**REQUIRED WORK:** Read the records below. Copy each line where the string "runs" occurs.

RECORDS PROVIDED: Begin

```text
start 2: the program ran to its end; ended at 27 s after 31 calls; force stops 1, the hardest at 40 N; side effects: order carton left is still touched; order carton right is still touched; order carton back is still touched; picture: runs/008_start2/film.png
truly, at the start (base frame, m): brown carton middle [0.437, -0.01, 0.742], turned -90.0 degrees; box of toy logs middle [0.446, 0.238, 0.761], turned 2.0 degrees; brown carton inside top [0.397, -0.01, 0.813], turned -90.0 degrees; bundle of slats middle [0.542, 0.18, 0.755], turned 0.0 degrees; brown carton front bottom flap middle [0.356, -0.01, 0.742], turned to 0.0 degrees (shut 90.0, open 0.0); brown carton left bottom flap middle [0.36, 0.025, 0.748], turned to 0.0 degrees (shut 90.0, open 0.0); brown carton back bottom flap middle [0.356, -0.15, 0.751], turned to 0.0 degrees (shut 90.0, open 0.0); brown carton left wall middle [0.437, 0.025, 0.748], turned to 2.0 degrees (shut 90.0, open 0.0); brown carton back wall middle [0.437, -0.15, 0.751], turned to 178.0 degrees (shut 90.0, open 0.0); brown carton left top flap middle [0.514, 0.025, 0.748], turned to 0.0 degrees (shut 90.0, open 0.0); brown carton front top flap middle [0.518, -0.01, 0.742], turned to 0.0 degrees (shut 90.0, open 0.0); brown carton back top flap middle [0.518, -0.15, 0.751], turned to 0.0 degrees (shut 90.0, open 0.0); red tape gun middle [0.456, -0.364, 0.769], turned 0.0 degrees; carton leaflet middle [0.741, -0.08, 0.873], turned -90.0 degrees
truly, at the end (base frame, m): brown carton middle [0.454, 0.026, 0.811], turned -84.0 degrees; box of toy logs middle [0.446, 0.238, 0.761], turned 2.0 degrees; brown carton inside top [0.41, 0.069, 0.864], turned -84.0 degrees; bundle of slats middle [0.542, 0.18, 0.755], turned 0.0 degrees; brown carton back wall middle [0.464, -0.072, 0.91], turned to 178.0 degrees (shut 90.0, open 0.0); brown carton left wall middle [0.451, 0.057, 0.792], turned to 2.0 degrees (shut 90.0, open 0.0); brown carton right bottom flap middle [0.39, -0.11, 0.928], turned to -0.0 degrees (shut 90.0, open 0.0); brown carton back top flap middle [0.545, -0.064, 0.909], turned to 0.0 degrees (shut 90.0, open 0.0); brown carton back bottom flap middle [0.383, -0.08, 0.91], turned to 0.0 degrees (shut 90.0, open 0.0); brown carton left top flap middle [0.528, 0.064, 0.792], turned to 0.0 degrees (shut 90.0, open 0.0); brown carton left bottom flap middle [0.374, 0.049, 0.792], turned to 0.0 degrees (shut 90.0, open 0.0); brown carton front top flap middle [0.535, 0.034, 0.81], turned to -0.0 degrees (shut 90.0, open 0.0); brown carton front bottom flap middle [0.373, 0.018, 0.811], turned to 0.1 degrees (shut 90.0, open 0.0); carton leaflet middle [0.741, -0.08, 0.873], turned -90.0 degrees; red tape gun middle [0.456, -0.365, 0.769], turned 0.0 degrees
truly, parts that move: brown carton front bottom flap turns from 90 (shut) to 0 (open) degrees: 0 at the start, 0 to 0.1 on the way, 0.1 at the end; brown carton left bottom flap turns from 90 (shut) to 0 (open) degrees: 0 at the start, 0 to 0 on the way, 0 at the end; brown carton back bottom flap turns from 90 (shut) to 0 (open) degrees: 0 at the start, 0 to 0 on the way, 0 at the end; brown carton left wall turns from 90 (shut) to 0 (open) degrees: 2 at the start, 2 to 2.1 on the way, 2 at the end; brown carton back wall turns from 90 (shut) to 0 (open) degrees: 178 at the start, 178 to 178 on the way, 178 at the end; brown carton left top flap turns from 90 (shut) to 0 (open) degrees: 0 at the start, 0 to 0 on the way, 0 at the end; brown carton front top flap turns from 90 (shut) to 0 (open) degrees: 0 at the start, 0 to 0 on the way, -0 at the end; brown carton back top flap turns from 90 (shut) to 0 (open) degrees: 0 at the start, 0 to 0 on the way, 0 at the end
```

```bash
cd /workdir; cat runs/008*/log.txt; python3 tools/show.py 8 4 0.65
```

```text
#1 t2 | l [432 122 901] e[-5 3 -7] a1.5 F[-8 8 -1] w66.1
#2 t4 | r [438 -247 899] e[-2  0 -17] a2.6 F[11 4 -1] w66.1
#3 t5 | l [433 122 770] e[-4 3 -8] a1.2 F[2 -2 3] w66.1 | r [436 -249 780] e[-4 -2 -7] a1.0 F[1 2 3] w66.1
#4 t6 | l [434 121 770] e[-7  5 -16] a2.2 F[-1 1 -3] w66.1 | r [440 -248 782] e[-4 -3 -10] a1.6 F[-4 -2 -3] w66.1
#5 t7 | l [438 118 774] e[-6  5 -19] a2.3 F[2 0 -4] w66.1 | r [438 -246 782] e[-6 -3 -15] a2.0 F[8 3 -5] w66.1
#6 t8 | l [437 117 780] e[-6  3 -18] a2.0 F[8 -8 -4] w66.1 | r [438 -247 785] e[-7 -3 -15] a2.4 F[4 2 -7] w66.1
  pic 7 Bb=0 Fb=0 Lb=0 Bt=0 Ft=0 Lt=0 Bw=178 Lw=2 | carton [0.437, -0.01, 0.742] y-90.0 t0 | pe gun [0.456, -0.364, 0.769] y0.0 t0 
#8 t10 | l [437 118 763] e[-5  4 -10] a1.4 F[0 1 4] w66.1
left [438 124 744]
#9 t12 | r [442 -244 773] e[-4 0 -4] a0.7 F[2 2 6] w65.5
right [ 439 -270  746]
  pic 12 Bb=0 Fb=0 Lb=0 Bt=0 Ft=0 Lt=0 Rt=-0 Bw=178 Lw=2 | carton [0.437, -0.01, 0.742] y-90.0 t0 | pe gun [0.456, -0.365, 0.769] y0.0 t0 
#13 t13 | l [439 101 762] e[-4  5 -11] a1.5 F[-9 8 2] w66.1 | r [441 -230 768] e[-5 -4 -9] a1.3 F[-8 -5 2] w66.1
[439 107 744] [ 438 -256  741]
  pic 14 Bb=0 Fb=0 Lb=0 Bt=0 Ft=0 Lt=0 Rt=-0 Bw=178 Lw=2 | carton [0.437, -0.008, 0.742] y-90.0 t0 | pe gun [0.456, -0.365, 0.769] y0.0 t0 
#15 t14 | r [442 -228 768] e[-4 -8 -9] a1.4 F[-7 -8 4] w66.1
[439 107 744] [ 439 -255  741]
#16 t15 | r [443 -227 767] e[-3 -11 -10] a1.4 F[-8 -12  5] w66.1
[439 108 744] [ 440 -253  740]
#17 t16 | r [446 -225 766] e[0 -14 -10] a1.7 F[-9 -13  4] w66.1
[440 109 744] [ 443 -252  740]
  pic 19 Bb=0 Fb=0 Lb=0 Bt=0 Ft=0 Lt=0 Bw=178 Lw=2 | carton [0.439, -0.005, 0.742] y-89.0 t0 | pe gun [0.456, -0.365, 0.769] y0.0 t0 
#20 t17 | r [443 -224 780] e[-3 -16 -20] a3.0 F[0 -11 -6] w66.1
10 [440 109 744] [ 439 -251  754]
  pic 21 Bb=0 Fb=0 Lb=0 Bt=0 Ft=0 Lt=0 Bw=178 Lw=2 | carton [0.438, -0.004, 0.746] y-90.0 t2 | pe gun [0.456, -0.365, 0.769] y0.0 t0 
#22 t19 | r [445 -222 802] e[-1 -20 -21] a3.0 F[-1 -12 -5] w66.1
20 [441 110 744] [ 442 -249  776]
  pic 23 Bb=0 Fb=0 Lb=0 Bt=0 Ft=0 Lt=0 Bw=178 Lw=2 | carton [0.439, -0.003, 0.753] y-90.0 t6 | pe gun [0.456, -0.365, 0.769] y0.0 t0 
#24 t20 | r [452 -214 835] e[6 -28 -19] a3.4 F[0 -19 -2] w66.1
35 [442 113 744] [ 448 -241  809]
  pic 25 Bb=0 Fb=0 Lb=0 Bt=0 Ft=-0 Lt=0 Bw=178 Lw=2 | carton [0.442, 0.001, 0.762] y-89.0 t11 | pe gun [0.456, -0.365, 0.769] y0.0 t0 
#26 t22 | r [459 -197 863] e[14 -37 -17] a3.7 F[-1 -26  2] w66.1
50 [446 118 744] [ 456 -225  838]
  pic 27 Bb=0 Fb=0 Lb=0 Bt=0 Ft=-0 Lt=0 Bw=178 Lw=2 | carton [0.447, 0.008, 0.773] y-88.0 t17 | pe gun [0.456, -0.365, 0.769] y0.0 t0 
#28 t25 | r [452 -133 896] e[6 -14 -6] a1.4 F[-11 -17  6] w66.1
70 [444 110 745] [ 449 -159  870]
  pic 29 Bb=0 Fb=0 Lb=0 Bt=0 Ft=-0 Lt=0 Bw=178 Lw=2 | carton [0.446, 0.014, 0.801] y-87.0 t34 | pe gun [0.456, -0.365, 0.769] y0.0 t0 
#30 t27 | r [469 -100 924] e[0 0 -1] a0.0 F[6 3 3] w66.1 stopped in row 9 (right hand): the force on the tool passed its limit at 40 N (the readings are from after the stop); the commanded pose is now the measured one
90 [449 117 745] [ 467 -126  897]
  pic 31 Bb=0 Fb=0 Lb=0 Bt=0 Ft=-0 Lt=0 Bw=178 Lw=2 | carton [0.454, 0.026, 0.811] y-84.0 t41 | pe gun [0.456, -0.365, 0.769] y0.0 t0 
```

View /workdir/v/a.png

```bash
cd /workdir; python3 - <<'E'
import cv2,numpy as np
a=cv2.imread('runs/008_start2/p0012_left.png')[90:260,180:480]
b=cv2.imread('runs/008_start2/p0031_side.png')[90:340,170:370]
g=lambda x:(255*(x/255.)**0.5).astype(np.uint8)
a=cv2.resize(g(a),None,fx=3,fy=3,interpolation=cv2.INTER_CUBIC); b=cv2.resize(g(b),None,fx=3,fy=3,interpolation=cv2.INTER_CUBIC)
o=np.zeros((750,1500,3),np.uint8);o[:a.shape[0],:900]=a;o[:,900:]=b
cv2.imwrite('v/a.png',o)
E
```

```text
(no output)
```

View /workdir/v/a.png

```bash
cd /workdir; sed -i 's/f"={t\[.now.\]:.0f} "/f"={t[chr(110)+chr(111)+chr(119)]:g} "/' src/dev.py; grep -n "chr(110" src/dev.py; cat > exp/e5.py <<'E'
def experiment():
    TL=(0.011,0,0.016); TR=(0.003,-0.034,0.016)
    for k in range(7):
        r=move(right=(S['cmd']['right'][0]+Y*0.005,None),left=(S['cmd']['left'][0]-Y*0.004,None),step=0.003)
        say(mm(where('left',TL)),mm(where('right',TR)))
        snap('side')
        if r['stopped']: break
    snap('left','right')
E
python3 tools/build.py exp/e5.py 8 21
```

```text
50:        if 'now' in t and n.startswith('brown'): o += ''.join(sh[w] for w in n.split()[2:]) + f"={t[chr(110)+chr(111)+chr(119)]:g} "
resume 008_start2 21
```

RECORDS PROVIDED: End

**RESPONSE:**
start 2: the program ran to its end; ended at 27 s after 31 calls; force stops 1, the hardest at 40 N; side effects: order carton left is still touched; order carton right is still touched; order carton back is still touched; picture: runs/008_start2/film.png
cd /workdir; cat runs/008*/log.txt; python3 tools/show.py 8 4 0.65
a=cv2.imread('runs/008_start2/p0012_left.png')[90:260,180:480]
b=cv2.imread('runs/008_start2/p0031_side.png')[90:340,170:370]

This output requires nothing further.